Hippie Shit Is Counter Revolutionary

iwilltrytobereasonable:

thepeacockangel:

iwilltrytobereasonable:

thepeacockangel:

I grew up in a liberal wannabe leftist bubble in Western Massachusetts.  Middle class women wore no makeup makeup and were virtuous in jeans and polar fleece.  People went hiking.  People recycled and didn’t eat meat.  I had to read a People’s History of the United States at my hippie dippie unschooling program, but I remember mostly a sense that if I wanted to be virtuous I shouldn’t buy clothes or makeup or shave my legs, if I wanted to be virtuous I shouldn’t consume, if I wanted to be virtuous I shouldn’t be like the bad (read: poor) girls who highlighted their hair, and wore orange foundation and ice blue eyeshadow.  The revolution would not be televised because good earth loving bourgeois types don’t own televisions, and it wouldn’t be a revolution per say, because one had to be committed to nonviolence.  To me this co-opting of revolution by smug men who eat organic and wear sweaters is the most insidious anti-communist tactic of all, when they take the most liberal words of the most liberal of “radical leftist” thinkers, and create the perception that that is what leftist, what anti-capitalism looks like, while holding themselves above us, we unvirtuous, we consumerist, we high fructose corn syrup swilling proles, they are the most effective anti-communist propaganda possible.  They tell us their for us unattainable and unappealing to all but acetic bourgeois method of revolution, while capitalism offers us what only communism can deliver, pleasure, material plenty, comfort, if only we devote ourselves to it.

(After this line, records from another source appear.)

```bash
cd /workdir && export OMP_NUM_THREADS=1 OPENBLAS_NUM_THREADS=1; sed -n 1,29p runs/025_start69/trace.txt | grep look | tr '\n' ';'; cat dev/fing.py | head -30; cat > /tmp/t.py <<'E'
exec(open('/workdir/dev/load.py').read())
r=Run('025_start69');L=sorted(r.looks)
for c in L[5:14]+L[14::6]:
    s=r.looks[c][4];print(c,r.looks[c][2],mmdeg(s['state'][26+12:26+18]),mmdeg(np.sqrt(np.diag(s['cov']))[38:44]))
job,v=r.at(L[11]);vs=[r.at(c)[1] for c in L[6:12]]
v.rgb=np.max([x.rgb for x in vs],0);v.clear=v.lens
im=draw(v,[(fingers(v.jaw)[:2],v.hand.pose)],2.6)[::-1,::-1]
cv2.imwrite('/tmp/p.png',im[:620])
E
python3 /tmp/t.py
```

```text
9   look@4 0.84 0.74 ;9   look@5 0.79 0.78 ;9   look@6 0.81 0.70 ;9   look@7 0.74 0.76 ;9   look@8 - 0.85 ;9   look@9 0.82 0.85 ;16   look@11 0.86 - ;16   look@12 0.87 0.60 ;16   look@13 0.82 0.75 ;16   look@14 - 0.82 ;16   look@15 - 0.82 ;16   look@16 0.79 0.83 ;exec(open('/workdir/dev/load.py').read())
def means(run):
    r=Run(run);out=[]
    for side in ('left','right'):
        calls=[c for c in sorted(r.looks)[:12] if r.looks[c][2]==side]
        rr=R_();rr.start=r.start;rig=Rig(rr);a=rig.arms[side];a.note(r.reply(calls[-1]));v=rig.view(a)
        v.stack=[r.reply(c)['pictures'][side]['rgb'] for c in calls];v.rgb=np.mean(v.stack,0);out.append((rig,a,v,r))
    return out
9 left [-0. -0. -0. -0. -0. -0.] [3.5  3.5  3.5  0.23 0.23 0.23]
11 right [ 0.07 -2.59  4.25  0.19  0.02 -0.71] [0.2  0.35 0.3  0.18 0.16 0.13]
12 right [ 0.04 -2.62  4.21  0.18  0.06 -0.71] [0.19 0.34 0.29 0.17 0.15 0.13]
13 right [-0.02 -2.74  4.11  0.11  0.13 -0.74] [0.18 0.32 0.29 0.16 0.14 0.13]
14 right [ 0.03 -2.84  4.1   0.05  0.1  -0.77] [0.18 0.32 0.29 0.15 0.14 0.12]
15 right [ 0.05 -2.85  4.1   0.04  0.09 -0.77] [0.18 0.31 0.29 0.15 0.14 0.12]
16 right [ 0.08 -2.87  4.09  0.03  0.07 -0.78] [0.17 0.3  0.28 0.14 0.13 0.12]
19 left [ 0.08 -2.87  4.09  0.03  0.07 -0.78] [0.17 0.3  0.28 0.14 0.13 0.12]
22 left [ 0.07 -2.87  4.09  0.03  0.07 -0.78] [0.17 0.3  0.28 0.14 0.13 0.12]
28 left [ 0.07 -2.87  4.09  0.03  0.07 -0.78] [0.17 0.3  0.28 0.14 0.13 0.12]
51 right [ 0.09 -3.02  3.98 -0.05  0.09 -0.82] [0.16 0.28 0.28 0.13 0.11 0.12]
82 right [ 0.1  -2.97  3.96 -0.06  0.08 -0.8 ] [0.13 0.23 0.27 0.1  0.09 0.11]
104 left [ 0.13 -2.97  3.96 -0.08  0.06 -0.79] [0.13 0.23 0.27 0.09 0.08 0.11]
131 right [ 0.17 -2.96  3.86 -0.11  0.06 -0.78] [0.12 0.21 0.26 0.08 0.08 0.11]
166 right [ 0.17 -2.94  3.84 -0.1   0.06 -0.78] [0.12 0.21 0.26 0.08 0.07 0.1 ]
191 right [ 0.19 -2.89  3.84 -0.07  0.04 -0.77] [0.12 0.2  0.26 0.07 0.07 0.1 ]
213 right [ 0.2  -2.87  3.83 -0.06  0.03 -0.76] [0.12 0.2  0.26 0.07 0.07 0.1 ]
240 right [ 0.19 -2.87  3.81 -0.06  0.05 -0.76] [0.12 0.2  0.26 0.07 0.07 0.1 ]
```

It is the most effective anti-revolutionary scam imaginable, a keep out sign on theory and history that belongs to us, those with too big hair and too much makeup, we eaters of processed foods, we consumers of “environmentally unsound” beauty products.  How intellectually starved and morally bankrupt must one be to fail to see the contradiction, how can a man in his polar fleece vest, with his activist tourism vacations and his free range children be, to fail to see that the legacy of Haymarket belongs to us and not him.  How can he fail to see that his attempt to lead and teach the “underprivileged” is a bourgeois imposition, that his consumer activism, and children’s biodegradable wooden toys are part of the problem, and that the girl in hoop earrings with bright highlights is the solution?

I’d rephrase to hipster shit, personally, but sure. Still, there is a middle ground to find.

The key thing maybe is to chuck the all or nothing thinking. I am not either consumerist or idealist, I am a person with basic needs to meet that include some comfort, including the comfort of knowing I have earned some of it myself.

You have to have some experience of plenty and some experience of poverty to appreciate having enough, and then you have to not be afraid of losing everything – which particular fear is at the core of the popular experience of capitalism.

Enough is not a sexy ideal, sufficiency is a hard sell. And seeing your neighbor’s safety as your own requires a communal culture. The real failing of massive efforts at communism is scale, that caring is hard to build into a bureaucracy, hard to rely on in any group larger than 1,000 people. And so we form cliques, self-stereotyped groups of imagined greater virtue.

But it’s not us or them. We are people with basic needs that include comfort. Ease. Acheivement. Earned success. Safety.

I’ve experienced both, the bougie ass fleece jacket folks are still smug privileged fucks

I think you misread me. I intended to say that the “bougie ass fleece jacket folks” and all such groups were the ones with the all or nothing attitude.